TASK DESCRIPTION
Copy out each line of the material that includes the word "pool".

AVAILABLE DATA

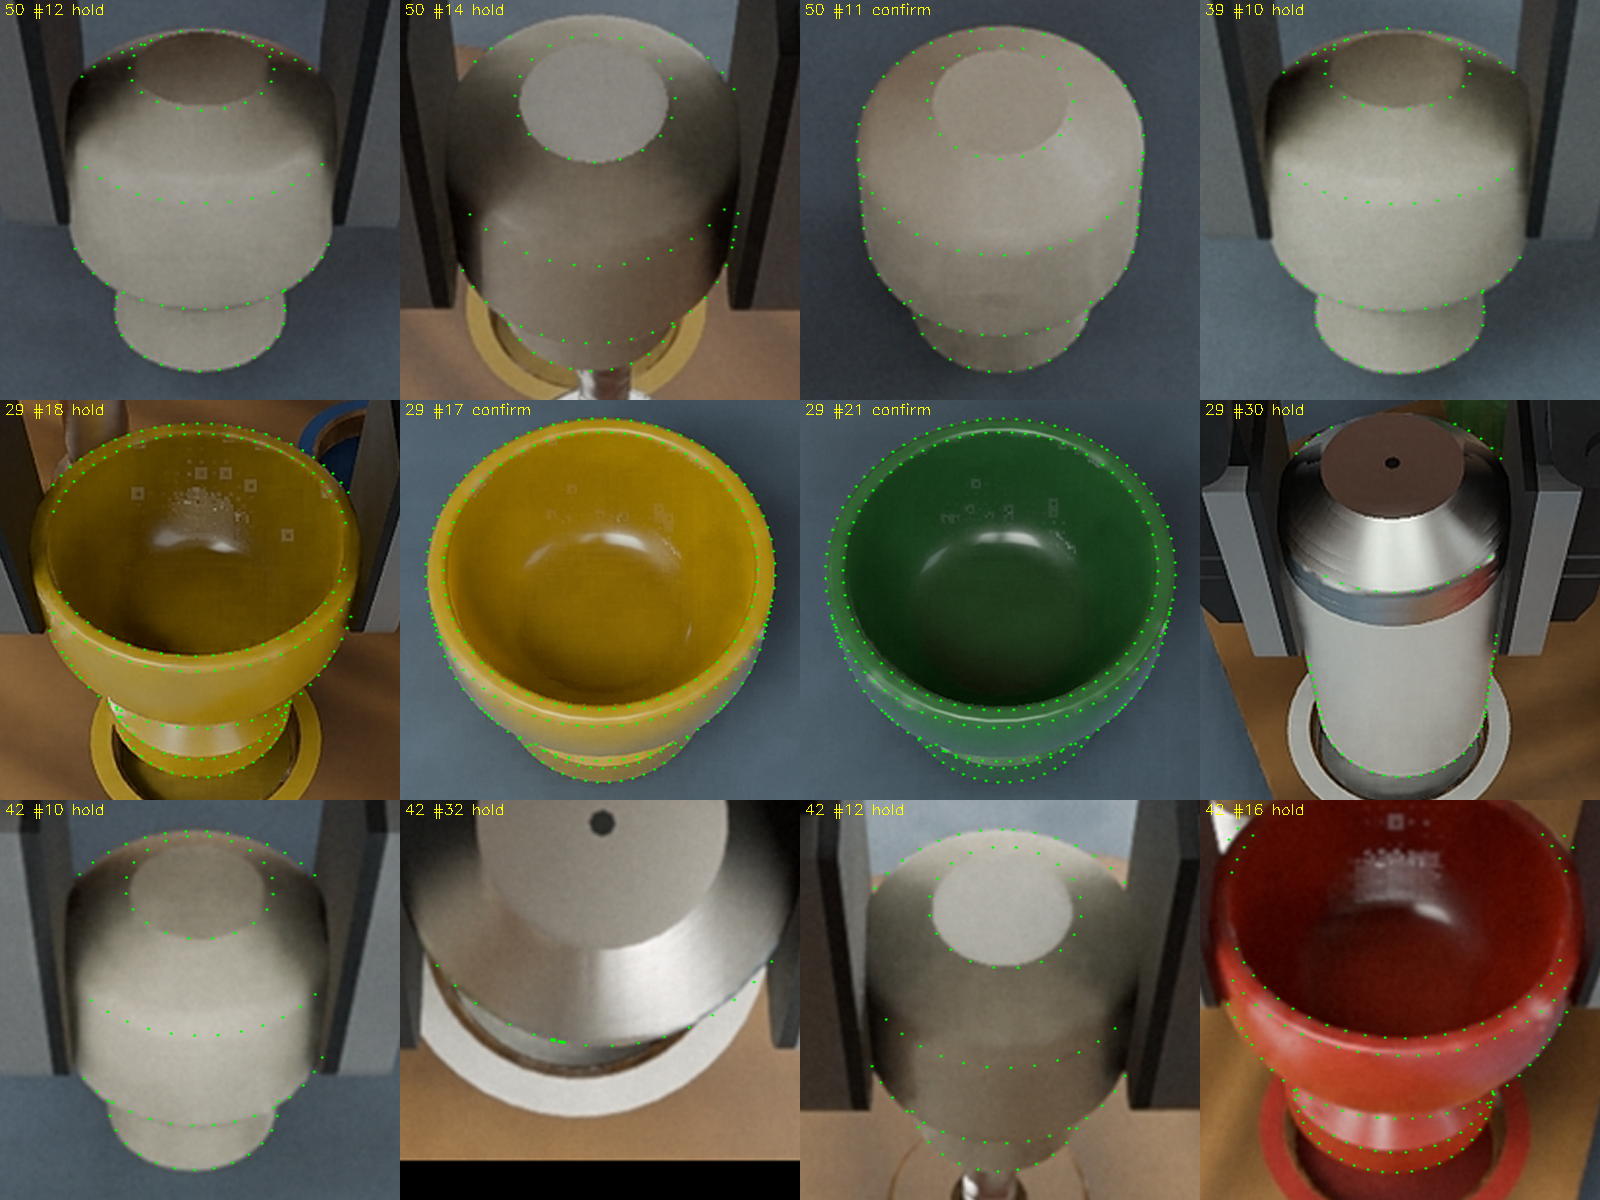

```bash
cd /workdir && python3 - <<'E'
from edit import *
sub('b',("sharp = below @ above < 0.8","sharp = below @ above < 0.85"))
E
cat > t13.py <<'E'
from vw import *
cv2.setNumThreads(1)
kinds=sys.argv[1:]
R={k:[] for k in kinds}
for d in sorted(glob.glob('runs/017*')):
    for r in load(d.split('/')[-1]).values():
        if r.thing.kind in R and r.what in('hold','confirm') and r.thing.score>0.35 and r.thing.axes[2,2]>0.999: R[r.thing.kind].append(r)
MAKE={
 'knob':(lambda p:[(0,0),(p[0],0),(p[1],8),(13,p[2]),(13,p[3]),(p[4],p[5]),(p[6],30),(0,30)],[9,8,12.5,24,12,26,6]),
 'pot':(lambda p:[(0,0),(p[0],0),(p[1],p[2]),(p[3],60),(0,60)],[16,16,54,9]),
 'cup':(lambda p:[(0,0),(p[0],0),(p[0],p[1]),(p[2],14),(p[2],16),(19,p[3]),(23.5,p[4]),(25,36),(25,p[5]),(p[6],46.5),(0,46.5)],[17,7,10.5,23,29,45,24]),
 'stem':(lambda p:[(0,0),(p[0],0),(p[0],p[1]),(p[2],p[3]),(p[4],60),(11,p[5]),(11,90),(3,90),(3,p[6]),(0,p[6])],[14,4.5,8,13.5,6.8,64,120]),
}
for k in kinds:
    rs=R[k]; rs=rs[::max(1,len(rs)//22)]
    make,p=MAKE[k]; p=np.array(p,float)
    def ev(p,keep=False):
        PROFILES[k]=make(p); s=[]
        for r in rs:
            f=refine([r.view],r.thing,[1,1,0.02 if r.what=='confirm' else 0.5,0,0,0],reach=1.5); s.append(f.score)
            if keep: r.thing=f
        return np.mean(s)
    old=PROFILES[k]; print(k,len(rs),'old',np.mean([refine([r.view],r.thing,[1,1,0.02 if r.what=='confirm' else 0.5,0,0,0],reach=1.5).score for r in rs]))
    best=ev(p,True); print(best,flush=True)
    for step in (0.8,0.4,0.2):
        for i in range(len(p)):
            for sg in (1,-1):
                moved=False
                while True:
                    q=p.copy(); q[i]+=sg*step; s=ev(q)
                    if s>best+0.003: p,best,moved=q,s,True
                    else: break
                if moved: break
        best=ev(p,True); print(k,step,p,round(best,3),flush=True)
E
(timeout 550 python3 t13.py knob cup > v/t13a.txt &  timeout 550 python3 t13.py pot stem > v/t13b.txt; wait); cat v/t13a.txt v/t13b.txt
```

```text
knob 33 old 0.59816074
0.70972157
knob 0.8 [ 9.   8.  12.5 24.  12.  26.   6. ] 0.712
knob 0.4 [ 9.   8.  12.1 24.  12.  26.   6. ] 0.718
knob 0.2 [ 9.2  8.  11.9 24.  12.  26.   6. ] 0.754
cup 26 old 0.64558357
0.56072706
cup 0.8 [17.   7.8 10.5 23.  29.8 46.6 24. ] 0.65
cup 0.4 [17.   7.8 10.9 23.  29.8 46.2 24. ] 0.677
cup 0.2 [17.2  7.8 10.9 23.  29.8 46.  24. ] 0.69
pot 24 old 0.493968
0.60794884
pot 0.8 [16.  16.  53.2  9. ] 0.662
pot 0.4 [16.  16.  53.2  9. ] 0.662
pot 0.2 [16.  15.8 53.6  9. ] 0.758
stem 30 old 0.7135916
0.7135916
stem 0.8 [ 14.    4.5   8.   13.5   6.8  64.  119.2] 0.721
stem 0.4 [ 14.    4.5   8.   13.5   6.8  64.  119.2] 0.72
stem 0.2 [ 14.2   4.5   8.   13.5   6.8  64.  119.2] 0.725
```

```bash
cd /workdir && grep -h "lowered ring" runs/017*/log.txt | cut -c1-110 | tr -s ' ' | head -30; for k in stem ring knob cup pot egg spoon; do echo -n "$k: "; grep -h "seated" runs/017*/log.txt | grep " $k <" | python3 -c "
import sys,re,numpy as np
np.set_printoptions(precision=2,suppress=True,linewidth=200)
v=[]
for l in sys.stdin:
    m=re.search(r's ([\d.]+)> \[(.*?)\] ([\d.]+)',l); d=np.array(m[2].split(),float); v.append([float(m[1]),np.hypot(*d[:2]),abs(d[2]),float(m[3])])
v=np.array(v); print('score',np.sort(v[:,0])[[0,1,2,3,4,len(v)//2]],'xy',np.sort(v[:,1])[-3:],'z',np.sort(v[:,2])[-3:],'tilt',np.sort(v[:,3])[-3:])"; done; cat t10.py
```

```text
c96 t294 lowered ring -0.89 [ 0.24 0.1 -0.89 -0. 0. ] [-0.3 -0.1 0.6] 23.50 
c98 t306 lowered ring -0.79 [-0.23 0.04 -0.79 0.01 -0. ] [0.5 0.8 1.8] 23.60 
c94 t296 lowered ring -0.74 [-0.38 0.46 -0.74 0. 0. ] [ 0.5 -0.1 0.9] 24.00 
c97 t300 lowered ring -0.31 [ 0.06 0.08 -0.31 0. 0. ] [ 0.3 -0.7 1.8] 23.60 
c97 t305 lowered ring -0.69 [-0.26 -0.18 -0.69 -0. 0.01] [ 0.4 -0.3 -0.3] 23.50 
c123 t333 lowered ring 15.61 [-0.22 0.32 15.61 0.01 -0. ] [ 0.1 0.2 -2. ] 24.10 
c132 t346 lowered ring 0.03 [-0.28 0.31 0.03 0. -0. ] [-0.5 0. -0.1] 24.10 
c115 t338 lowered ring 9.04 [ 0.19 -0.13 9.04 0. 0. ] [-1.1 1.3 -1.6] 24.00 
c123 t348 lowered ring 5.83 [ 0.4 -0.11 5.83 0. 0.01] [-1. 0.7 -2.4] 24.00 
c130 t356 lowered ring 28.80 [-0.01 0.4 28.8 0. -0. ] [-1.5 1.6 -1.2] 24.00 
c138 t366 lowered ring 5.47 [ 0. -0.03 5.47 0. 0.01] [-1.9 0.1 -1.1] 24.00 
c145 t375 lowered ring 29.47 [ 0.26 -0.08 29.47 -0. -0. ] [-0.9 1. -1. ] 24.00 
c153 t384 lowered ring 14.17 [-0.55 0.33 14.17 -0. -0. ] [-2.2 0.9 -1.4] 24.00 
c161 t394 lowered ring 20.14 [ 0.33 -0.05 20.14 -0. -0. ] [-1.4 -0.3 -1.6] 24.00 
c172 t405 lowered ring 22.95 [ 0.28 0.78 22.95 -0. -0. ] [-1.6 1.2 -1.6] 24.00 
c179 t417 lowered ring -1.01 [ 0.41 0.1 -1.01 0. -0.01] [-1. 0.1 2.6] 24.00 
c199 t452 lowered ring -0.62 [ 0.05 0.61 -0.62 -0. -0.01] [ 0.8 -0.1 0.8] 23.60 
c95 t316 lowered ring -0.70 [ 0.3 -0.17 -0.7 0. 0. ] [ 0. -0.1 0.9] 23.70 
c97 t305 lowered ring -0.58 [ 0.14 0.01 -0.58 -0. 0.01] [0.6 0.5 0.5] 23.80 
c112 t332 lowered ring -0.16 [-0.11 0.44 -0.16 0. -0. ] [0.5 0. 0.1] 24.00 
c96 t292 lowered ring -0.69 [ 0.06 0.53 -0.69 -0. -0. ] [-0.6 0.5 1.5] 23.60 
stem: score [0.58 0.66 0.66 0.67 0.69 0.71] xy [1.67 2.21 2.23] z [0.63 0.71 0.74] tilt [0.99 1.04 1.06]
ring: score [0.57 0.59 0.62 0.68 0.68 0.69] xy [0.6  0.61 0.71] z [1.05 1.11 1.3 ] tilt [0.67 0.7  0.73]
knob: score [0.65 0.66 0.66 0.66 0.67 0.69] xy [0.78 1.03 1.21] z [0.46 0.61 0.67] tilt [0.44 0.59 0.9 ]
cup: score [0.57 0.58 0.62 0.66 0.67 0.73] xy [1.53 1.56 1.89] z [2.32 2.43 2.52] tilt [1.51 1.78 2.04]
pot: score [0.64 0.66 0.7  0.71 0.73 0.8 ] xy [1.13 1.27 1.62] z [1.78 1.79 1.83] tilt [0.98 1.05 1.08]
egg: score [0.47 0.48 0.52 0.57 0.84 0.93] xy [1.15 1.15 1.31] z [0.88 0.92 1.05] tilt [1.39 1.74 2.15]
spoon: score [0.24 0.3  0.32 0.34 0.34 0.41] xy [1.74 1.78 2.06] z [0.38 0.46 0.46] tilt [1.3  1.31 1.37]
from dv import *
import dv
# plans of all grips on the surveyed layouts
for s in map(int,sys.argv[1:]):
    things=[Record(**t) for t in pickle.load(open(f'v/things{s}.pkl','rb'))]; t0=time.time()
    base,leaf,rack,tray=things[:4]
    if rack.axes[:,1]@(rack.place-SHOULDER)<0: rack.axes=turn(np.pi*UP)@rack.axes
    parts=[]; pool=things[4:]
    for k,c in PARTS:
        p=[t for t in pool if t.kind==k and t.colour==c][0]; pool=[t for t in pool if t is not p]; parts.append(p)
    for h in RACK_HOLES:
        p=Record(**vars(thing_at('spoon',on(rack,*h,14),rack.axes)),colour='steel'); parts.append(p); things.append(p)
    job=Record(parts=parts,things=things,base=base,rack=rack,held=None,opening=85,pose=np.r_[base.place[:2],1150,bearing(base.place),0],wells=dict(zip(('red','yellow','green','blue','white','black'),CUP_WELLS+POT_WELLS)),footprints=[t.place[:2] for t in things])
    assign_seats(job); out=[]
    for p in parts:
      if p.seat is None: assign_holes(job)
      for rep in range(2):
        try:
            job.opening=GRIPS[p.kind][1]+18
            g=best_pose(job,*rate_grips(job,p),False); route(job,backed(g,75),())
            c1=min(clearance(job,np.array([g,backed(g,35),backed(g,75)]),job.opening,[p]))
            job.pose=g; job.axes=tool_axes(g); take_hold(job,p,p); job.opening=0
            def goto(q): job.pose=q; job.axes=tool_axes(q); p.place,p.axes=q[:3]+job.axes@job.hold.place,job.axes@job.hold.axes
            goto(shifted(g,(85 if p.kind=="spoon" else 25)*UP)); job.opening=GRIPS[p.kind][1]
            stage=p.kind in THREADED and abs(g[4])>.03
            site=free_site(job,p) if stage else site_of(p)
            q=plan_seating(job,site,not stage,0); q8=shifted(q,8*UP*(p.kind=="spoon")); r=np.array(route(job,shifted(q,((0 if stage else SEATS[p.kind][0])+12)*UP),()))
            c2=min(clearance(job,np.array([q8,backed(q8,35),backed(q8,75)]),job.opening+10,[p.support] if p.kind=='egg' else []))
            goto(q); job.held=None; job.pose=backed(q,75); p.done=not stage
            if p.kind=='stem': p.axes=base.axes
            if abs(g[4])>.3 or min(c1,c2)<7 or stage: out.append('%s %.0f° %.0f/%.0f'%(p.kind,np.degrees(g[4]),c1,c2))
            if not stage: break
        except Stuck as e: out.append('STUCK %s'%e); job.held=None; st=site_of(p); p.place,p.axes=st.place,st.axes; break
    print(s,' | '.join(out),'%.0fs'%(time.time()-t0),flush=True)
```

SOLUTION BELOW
    parts=[]; pool=things[4:]
        p=[t for t in pool if t.kind==k and t.colour==c][0]; pool=[t for t in pool if t is not p]; parts.append(p)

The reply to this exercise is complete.